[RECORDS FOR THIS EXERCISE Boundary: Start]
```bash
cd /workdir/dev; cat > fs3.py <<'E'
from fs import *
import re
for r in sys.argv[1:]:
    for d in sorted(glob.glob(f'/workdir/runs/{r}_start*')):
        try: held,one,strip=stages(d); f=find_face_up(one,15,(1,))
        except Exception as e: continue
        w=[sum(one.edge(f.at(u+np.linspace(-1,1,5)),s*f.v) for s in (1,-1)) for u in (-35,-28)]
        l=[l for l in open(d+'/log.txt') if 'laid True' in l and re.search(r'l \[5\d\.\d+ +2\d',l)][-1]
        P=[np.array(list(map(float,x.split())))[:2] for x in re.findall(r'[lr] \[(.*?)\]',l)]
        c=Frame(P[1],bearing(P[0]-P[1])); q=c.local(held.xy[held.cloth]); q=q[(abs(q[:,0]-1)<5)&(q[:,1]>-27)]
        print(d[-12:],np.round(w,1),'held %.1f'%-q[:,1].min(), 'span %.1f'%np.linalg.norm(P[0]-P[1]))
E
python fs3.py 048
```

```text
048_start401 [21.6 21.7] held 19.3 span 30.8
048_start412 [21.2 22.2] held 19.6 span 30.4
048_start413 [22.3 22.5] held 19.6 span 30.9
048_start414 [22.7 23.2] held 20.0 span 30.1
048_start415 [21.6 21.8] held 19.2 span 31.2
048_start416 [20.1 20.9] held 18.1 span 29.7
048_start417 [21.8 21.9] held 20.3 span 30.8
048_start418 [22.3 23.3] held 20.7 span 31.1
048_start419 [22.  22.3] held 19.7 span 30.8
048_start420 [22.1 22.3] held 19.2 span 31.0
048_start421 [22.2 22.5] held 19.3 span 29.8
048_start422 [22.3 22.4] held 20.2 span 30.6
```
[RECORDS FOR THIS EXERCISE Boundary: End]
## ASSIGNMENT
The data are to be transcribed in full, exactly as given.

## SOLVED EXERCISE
```bash
cd /workdir/dev; cat > fs3.py <<'E'
from fs import *
import re
for r in sys.argv[1:]:
    for d in sorted(glob.glob(f'/workdir/runs/{r}_start*')):
        try: held,one,strip=stages(d); f=find_face_up(one,15,(1,))
        except Exception as e: continue
        w=[sum(one.edge(f.at(u+np.linspace(-1,1,5)),s*f.v) for s in (1,-1)) for u in (-35,-28)]
        l=[l for l in open(d+'/log.txt') if 'laid True' in l and re.search(r'l \[5\d\.\d+ +2\d',l)][-1]
        P=[np.array(list(map(float,x.split())))[:2] for x in re.findall(r'[lr] \[(.*?)\]',l)]
        c=Frame(P[1],bearing(P[0]-P[1])); q=c.local(held.xy[held.cloth]); q=q[(abs(q[:,0]-1)<5)&(q[:,1]>-27)]
        print(d[-12:],np.round(w,1),'held %.1f'%-q[:,1].min(), 'span %.1f'%np.linalg.norm(P[0]-P[1]))
E
python fs3.py 048
```

```text
048_start401 [21.6 21.7] held 19.3 span 30.8
048_start412 [21.2 22.2] held 19.6 span 30.4
048_start413 [22.3 22.5] held 19.6 span 30.9
048_start414 [22.7 23.2] held 20.0 span 30.1
048_start415 [21.6 21.8] held 19.2 span 31.2
048_start416 [20.1 20.9] held 18.1 span 29.7
048_start417 [21.8 21.9] held 20.3 span 30.8
048_start418 [22.3 23.3] held 20.7 span 31.1
048_start419 [22.  22.3] held 19.7 span 30.8
048_start420 [22.1 22.3] held 19.2 span 31.0
048_start421 [22.2 22.5] held 19.3 span 29.8
048_start422 [22.3 22.4] held 20.2 span 30.6
```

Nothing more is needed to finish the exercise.